Gut besucht war der Unternehmenstag der Hochschule Bonn-Rhein-Sieg am Mittwoch und Donnerstag.

Großen Zulauf hatte der Unternehmenstag an der Hochschule, bei dem die Unternehmen potenzielle Bewerber auf sich aufmerksam machen.

Der Fachkräftemangel bedroht Industrieunternehmen im Rhein-Sieg-Kreis noch mehr als Inflation und Konjunkturschwäche. Also gehen sie dorthin, wo Fachkräfte sind: an die Hochschule Bonn-Rhein-Sieg. Schon seit 24 Jahren veranstaltet diese einen „Unternehmenstag“, bei dem Studierende mit Firmen in Kontakt kommen.

Am Mittwoch und Donnerstag sind jeweils mehr als 60 Unternehmen vor Ort, um auf ihr Angebot aufmerksam zu machen – denn mittlerweile werben Firmen um Bewerberinnen und Bewerber. Im Angebot haben sie 600 offene Stellenangebote. Wer noch ein Bewerbungsfoto braucht, kann auch das auf der Messe machen lassen.

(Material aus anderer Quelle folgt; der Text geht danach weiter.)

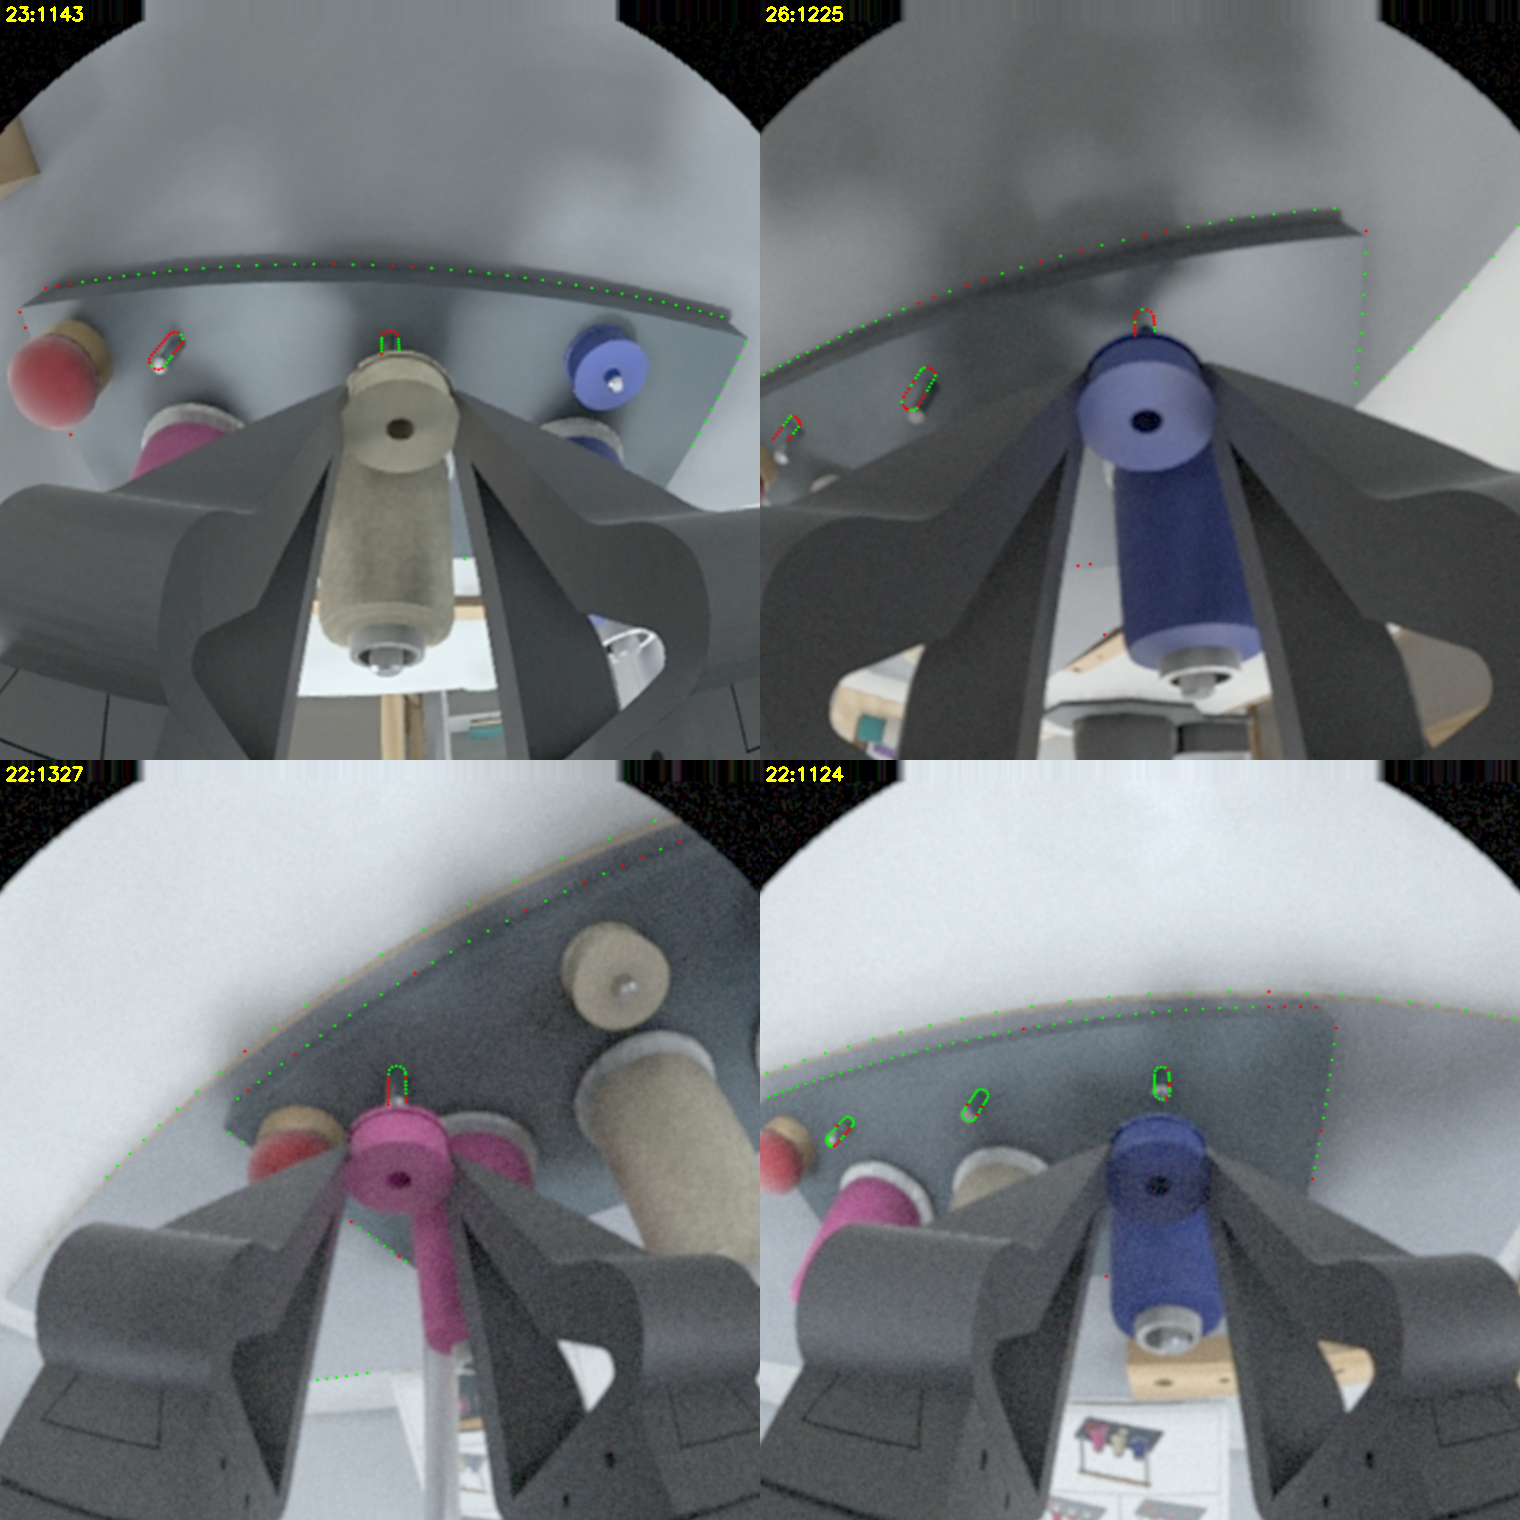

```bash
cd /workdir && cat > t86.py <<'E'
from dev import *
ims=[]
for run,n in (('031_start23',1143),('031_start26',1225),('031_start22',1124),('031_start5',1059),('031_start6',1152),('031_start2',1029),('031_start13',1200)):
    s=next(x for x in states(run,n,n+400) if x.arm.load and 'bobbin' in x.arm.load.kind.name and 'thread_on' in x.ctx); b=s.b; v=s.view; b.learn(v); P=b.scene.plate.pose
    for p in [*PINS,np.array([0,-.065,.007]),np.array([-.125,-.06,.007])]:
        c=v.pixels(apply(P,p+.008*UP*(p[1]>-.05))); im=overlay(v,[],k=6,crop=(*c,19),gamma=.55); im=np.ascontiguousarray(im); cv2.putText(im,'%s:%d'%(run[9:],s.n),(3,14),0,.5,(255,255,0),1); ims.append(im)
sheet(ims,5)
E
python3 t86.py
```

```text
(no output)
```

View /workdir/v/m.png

Firma CSE Seekamp aus Hennef sucht Elektrotechniker

Eine unscheinbare Coladose ist Anschauungsobjekt am Stand der Firma CSE Seekamp aus Hennef. „Wir stellen die Maschinen her, die die Deckel dafür produzieren“, sagt Betriebsleiter Martin Axler. Allgemeiner formuliert ist es die Elektroausrüstung für diese Geräte, die in Walzwerken zum Einsatz kommen. „Wir verlegen Kabel, von ganz klein bis armdick. Schaltkästen sind unser Fachgebiet.“

Martin Axler und Sonja Seekamp von der Firma CSE Seekamp aus Hennef, die Schaltkästen für Maschinen herstellt.

Martin Axler und Sonja Seekamp von der Firma CSE Seekamp aus Hennef, die Schaltkästen für Maschinen herstellt.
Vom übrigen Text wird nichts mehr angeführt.